— Увы, да.
— Ну и помешал ты этому?.. Нет?.. Вот видишь.
Златоуст в подробностях рассказал историю Ревекки и при этом сильно разволновался.
— А теперь скажи, — горячо заключил он, — что это за мир, в котором мы вынуждены жить? Разве это не ад? Разве не вызывает он возмущение и отвращение?
— Само собой. Мир именно таков.
— Так! — сердито воскликнул Златоуст. — А ведь раньше ты столько раз убеждал меня, что он божественен, что он представляет собой великую гармонию кругов, в центре которых восседает на троне Творец, что все сущее прекрасно и тому подобное. Ты говорил, так написано у Аристотеля или у святого Фомы. Любопытствую узнать, как ты объяснишь это противоречие.
Нарцисс засмеялся.
— У тебя изумительная память, и все же она тебя немного подвела. Я всегда почитал совершенным Творца, но никогда — творение. Я никогда не отрицал наличие зла в мире. Что жизнь на земле гармонична и справедлива и что человек добр — такого, мой милый, не утверждал ни один настоящий мыслитель. Более того, в Священном Писании недвусмысленно сказано, что мысли и чаяния человека злы, мы каждый день видим тому подтверждение.
— Очень хорошо. Наконец-то я вижу, что вы, ученые, об этом думаете. Человек, стало быть, зол, жизнь на земле полна подлости и свинства, это ее составная часть. Но где-то там, в ваших книгах и учебниках, есть и справедливость, и совершенство. Они существуют, это можно доказать, вот только никому они не нужны.
— Ты накопил много неприязни к нам, теологам, милый друг! Но ты так и не научился мыслить, ты смешиваешь разные вещи. Тебе придется кое-чему подучиться. Но с чего ты взял, что нам не нужна идея справедливости? Мы прибегаем к ней ежедневно и ежечасно. Я, к примеру, настоятель и должен управлять монастырем, а в этом монастыре столь же мало совершенства и святости, как и за его стенами. Тем не менее первородному греху мы постоянно и неуклонно противопоставляем идею справедливости, пытаемся соизмерять с ней нашу несовершенную жизнь, пытаемся исправлять зло и жить, постоянно помня о Боге.
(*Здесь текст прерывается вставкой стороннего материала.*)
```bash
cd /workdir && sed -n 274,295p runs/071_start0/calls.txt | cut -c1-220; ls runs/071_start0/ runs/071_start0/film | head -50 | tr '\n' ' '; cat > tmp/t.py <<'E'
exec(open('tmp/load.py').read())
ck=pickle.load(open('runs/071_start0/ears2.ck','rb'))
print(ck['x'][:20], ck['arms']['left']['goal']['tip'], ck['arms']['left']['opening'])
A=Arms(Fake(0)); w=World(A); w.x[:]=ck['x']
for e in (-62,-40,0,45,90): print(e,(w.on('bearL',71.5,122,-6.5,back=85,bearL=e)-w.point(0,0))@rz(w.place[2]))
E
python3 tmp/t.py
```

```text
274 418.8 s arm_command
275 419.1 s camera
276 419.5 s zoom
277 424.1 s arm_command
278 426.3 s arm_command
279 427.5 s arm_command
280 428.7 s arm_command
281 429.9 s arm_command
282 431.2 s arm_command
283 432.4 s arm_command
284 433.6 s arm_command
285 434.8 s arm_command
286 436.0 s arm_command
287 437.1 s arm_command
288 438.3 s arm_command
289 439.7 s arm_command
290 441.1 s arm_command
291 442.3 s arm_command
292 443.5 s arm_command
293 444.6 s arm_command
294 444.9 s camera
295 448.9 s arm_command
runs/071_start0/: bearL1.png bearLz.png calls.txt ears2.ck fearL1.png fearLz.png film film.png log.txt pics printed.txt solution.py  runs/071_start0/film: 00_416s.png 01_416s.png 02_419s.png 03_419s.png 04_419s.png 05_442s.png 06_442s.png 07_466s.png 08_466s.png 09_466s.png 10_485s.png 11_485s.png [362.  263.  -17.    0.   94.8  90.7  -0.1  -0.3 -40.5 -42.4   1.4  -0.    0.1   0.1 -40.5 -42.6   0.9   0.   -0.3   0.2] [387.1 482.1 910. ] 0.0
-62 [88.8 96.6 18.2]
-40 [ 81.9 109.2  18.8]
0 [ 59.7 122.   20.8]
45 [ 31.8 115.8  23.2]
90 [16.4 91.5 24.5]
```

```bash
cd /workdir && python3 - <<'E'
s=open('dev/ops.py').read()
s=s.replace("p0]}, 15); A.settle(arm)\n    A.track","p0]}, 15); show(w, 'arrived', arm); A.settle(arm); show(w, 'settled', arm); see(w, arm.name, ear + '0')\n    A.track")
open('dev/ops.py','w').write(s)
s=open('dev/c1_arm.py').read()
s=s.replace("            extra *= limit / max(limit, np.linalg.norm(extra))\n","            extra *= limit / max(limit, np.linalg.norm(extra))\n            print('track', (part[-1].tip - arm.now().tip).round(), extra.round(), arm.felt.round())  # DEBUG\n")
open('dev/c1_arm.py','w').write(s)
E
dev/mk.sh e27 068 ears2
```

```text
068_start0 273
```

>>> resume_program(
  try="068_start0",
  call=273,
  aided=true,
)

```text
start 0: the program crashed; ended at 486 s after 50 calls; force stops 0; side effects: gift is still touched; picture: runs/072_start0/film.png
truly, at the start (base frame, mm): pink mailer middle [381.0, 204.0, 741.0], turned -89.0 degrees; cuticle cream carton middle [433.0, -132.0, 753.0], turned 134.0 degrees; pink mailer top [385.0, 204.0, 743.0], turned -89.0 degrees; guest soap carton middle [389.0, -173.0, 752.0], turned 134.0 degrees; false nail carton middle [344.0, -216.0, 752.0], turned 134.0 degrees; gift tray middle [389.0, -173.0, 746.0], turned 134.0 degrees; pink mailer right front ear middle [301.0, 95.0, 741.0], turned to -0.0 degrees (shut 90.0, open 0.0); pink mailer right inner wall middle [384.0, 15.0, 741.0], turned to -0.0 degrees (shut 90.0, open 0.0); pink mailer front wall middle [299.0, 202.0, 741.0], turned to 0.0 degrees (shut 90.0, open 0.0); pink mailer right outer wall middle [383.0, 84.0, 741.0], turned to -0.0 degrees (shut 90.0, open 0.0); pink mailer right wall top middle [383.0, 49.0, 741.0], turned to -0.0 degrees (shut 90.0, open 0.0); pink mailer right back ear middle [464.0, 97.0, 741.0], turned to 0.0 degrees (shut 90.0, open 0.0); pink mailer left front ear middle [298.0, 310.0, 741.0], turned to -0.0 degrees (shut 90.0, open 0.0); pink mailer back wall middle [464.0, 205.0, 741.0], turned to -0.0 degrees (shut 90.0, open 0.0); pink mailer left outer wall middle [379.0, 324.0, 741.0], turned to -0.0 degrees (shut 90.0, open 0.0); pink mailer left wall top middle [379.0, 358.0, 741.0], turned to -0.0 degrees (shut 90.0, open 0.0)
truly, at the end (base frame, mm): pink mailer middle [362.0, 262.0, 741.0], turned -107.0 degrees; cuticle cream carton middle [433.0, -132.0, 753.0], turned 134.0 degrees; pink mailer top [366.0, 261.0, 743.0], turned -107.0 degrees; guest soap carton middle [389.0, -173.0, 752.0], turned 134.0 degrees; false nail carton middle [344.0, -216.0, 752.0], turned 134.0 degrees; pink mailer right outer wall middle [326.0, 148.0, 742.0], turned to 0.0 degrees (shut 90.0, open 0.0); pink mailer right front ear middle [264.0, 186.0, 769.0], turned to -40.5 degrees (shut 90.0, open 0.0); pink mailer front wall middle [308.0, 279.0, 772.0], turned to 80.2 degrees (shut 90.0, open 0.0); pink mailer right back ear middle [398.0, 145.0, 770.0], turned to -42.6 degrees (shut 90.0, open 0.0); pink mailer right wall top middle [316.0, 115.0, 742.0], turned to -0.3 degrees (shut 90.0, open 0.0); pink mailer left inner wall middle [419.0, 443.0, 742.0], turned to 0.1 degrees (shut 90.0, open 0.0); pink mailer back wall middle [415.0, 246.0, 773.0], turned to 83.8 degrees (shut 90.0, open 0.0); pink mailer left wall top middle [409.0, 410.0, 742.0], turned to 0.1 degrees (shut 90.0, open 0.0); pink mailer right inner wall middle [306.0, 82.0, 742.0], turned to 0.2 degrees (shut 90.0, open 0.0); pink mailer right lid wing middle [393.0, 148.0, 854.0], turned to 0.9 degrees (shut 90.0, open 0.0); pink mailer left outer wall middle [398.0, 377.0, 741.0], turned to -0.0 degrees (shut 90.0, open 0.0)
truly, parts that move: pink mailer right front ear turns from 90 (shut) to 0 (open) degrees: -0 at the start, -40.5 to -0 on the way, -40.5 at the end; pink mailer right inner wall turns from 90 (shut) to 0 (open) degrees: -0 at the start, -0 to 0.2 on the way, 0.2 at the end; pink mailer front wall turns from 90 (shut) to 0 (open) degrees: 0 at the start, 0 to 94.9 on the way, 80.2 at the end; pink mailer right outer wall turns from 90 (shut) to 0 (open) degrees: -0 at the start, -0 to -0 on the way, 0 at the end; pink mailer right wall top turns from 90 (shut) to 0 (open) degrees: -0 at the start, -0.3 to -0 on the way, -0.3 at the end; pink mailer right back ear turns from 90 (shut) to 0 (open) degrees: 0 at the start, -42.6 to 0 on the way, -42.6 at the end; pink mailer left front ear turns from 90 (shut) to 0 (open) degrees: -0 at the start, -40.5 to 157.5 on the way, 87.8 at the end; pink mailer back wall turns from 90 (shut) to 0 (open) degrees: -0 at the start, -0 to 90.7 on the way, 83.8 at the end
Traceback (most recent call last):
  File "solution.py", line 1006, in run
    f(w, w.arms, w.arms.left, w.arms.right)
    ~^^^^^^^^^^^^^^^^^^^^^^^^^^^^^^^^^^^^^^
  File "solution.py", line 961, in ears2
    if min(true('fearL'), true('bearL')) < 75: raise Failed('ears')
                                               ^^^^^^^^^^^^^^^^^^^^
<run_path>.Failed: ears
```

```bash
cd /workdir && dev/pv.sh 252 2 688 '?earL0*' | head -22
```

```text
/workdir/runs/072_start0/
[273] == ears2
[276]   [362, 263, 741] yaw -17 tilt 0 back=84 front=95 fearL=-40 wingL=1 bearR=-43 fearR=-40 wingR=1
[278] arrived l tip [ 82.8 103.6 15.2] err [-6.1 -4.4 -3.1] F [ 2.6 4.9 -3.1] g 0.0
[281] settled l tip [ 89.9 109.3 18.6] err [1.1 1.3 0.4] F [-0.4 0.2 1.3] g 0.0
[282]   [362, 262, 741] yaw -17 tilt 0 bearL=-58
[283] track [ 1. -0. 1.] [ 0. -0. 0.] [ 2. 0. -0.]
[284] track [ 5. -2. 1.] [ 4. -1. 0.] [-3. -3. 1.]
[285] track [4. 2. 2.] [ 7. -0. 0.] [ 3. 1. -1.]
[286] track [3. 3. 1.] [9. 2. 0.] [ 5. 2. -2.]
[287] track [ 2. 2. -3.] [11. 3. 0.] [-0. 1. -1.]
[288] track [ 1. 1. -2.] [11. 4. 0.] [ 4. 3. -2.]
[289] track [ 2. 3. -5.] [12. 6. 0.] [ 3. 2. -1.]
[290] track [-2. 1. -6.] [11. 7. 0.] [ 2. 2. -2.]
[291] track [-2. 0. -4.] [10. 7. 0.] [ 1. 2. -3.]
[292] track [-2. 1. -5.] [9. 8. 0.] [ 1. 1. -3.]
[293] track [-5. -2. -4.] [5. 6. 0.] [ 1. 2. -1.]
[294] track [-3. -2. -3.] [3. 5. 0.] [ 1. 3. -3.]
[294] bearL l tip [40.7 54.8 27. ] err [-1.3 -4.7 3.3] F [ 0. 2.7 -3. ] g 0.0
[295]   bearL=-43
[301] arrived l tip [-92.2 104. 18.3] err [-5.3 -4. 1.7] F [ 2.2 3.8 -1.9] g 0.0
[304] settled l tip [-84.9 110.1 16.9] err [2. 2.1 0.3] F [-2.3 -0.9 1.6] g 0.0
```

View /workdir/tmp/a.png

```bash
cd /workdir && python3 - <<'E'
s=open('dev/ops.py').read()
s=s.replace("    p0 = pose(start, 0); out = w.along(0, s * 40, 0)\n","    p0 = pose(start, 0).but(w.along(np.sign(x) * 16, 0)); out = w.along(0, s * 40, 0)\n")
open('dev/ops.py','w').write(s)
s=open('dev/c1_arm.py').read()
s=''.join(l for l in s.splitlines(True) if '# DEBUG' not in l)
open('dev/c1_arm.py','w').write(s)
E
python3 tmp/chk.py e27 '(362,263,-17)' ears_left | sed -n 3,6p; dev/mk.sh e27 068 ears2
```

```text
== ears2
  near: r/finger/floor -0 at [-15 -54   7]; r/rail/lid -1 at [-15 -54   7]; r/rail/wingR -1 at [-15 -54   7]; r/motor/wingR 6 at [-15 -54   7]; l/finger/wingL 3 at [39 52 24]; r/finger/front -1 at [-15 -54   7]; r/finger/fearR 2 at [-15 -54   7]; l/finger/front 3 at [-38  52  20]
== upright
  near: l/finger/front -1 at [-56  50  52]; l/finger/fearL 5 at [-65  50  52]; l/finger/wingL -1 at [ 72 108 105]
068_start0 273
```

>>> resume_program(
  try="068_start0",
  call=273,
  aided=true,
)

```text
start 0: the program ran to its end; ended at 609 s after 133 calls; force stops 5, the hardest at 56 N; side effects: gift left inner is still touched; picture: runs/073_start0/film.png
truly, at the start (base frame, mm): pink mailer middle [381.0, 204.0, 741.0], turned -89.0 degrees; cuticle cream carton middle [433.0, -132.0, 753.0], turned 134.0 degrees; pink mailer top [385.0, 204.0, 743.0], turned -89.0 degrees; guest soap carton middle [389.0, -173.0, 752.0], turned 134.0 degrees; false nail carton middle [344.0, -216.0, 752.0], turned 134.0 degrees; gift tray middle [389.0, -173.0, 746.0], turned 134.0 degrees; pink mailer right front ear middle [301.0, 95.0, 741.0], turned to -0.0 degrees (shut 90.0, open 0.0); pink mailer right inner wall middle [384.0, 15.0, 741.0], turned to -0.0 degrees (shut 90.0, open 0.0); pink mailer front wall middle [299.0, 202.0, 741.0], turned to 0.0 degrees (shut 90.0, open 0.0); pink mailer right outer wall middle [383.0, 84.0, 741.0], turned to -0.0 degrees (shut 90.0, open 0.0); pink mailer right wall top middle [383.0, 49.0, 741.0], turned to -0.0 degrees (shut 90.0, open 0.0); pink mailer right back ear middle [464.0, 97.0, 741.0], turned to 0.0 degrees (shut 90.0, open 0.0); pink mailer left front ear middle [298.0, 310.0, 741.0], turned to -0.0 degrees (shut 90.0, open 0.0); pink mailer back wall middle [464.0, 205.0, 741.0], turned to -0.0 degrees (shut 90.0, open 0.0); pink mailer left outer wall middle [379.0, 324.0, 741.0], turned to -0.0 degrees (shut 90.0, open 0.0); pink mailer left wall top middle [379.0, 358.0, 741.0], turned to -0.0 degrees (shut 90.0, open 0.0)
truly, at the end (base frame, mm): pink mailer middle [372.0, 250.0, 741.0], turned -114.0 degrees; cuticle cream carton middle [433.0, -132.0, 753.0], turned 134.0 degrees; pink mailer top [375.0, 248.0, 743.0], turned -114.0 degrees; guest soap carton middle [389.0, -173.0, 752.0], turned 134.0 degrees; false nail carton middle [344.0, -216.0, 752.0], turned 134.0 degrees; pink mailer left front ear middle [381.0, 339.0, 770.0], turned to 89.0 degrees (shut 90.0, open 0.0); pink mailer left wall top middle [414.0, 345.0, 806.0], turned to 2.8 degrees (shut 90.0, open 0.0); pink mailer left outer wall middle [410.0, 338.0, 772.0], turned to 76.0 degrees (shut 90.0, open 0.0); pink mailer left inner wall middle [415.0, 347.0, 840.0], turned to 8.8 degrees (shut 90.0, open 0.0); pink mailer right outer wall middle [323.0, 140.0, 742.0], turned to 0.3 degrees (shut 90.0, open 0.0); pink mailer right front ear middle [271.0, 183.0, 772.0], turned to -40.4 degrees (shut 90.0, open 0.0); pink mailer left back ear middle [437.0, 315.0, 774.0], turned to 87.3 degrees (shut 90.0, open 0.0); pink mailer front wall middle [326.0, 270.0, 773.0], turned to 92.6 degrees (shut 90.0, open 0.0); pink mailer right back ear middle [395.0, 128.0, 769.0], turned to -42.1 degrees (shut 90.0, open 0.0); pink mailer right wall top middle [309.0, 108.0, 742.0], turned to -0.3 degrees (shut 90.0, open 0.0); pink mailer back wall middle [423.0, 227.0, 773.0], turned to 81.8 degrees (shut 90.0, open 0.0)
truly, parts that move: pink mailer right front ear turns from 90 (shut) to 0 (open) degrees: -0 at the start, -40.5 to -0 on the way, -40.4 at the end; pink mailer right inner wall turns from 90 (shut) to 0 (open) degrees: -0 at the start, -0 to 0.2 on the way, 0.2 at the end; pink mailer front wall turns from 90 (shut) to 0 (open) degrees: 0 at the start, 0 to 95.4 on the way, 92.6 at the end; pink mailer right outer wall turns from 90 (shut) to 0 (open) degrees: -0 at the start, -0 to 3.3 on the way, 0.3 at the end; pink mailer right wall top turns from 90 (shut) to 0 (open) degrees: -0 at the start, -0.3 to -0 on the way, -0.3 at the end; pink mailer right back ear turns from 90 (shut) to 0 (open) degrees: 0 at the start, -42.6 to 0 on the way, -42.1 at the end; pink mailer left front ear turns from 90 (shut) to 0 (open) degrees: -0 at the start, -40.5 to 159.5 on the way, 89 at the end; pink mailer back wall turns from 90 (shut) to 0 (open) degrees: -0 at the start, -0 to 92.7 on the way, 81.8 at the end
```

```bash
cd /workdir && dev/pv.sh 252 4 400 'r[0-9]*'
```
— Ах да, Нарцисс. Но ведь я говорю не о тебе и не утверждаю, что ты плохой настоятель. Нет, я думаю о Ревекке, о сожженных евреях, о братских могилах, о всемогуществе смерти, об улицах и домах, в которых валялись зловонные чумные трупы, об этом ужасном запустении, о бездомных, осиротевших детях, об околевших на цепи от голода дворовых псах — и когда я думаю обо всем этом и вижу перед собой эти картины, сердце мое заходится от боли, и я начинаю думать, что наши матери родили и отправили нас в безнадежно жуткий, дьявольский мир и что было бы лучше, если бы они не делали этого, если бы Бог не создавал этот страшный мир, а Спаситель не шел за него напрасно на крестную муку.